Analytical challenges

FIT methods have been used in bowel cancer screening programmes worldwide for a number of years, and are ideal for this use because a “cut-off” f-Hb concentration can be chosen to match screening colonoscopy capacity. FITs have only recently been introduced for symptomatic populations and research studies published. A recent systematic review of FIT studies including symptomatic patients concluded: “There is evidence to suggest that triage using FIT at a cut-off around 10µg Hb/g faeces has the potential to correctly rule out CRC and avoid colonoscopy in 75% to 80% of symptomatic patients.”

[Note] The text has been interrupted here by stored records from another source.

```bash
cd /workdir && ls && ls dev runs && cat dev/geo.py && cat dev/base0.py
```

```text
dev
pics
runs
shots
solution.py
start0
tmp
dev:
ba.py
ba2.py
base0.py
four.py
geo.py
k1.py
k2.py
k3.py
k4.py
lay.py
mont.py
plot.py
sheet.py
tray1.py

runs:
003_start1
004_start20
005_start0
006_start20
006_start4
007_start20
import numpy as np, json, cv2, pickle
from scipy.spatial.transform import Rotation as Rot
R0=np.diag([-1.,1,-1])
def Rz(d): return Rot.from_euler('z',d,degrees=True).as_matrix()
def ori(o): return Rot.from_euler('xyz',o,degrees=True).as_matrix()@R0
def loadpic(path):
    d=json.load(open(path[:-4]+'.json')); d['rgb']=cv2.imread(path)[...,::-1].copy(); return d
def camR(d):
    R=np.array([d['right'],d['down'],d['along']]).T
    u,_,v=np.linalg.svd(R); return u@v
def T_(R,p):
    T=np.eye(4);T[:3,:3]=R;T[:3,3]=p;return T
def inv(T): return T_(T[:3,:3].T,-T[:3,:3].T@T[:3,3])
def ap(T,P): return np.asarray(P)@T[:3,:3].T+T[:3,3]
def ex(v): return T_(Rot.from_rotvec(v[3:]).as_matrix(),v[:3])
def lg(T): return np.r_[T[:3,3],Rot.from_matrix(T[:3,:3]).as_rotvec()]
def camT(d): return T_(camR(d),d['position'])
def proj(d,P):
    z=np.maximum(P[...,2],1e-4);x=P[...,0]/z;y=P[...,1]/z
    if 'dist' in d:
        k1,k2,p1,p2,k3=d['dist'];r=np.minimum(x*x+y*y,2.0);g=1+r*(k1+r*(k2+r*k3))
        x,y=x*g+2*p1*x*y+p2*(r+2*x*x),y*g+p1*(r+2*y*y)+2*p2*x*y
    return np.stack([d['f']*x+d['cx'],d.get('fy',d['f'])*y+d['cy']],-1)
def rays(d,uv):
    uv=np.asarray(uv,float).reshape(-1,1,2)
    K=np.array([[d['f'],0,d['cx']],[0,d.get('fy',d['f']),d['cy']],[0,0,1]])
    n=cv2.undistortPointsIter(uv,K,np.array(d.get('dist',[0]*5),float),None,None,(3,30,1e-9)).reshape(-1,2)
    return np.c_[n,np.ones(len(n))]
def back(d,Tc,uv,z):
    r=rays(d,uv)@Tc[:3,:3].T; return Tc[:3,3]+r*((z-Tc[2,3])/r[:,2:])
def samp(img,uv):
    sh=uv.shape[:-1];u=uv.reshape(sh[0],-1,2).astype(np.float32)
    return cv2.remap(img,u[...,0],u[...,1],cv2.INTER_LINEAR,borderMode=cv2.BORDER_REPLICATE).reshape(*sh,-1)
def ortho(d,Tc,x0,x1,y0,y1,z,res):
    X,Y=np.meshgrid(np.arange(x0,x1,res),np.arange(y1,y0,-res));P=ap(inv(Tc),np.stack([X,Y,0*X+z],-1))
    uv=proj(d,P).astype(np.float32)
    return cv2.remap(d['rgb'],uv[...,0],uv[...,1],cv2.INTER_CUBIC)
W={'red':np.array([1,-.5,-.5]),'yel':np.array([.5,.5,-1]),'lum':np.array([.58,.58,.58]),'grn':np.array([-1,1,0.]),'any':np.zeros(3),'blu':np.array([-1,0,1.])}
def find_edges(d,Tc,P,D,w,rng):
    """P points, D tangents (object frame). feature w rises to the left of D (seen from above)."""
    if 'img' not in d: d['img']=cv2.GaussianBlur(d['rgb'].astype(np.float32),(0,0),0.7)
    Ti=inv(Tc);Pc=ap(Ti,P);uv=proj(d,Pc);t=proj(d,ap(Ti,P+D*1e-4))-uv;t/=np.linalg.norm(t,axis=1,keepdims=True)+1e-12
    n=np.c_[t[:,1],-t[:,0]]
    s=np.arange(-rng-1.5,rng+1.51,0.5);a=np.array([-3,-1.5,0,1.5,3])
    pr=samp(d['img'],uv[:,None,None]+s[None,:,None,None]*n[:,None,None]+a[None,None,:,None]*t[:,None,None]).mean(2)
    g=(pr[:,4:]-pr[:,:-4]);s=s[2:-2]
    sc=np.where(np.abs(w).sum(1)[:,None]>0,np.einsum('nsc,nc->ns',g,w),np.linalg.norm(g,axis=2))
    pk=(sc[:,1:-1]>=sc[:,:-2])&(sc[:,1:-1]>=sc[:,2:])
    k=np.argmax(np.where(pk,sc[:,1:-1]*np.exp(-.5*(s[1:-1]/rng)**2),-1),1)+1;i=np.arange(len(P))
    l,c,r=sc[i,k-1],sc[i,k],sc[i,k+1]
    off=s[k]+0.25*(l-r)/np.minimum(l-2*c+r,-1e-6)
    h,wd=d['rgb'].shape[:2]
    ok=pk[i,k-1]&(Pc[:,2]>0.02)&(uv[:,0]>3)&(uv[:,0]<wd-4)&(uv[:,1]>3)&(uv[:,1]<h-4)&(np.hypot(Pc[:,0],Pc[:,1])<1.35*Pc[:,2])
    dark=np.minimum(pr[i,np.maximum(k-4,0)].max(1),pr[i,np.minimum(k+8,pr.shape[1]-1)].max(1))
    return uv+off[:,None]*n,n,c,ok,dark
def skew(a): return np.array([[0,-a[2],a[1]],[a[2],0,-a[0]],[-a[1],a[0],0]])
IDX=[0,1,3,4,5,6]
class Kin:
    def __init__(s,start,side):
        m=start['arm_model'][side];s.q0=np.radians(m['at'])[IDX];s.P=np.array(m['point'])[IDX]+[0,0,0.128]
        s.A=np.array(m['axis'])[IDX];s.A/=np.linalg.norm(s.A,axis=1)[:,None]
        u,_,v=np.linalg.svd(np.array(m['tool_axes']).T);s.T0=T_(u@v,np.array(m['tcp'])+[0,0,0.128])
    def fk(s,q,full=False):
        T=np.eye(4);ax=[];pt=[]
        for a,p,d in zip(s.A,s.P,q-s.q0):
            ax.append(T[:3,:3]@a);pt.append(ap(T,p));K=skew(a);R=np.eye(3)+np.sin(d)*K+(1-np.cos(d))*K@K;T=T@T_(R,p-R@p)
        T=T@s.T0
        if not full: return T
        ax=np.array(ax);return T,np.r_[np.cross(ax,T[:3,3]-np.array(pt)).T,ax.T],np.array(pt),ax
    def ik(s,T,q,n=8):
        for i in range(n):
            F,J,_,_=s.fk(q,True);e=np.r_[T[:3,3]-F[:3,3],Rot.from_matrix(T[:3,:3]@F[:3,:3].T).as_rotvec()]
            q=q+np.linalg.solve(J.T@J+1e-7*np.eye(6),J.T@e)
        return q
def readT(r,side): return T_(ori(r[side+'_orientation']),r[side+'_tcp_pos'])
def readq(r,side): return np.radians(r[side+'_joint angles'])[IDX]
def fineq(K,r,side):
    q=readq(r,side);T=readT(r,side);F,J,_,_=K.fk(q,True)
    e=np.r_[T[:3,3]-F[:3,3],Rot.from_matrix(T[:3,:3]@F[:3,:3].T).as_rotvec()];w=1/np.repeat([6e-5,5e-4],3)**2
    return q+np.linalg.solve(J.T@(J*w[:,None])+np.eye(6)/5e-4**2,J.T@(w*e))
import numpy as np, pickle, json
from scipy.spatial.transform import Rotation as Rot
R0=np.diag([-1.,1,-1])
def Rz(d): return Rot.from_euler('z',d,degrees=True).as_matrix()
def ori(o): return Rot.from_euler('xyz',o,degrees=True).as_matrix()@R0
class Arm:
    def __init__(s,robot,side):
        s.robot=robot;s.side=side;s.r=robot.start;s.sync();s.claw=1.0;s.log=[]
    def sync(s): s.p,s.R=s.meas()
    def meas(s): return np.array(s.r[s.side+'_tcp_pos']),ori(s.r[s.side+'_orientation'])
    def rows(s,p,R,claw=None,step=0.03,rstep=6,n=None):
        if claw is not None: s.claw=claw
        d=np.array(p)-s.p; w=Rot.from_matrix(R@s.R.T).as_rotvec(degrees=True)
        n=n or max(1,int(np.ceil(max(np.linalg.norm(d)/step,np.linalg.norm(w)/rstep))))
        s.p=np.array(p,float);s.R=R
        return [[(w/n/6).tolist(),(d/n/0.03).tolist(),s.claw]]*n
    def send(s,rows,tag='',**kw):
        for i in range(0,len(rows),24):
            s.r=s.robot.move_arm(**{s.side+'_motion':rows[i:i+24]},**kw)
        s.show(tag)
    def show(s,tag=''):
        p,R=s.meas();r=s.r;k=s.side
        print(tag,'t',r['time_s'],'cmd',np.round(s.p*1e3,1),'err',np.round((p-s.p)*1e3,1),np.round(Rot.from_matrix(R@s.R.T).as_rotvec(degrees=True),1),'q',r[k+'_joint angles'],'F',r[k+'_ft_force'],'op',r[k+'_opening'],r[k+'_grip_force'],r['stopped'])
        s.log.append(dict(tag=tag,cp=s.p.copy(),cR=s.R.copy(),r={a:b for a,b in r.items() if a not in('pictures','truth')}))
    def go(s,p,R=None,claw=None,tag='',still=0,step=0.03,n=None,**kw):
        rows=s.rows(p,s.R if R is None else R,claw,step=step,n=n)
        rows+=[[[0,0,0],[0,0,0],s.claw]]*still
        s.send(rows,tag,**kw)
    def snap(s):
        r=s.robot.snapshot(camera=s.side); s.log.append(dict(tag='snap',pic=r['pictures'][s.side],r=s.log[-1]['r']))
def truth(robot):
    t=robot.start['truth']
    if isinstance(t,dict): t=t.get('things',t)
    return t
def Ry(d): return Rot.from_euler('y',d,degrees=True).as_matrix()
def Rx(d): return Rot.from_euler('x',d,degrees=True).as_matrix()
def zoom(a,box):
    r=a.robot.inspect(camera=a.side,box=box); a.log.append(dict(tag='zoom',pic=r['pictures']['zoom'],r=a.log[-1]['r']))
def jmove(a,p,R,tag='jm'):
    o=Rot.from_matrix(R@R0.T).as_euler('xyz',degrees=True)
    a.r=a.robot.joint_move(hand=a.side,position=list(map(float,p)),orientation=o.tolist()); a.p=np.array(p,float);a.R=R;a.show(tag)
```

The FIT method presents several analytical challenges. Currently, there is no international standardisation of FIT methods. Manufacturers have been working with an International Federation of Clinical Chemistry working group to address this. External quality assessment schemes are in their infancy and being refined to serve FIT. There are pre-analytical factors to take into account: distribution of blood in stools may not be heterogeneous, not all tumours bleed, and sample collection is reliant on the patient. 

FIT looks set to become another part of the pathology repertoire, so that precious colonoscopy resources can be used for the patients most likely to need them.  

Carolyn Piggott is a Research and Development Scientist at the Bowel Cancer Screening Programme Southern Hub.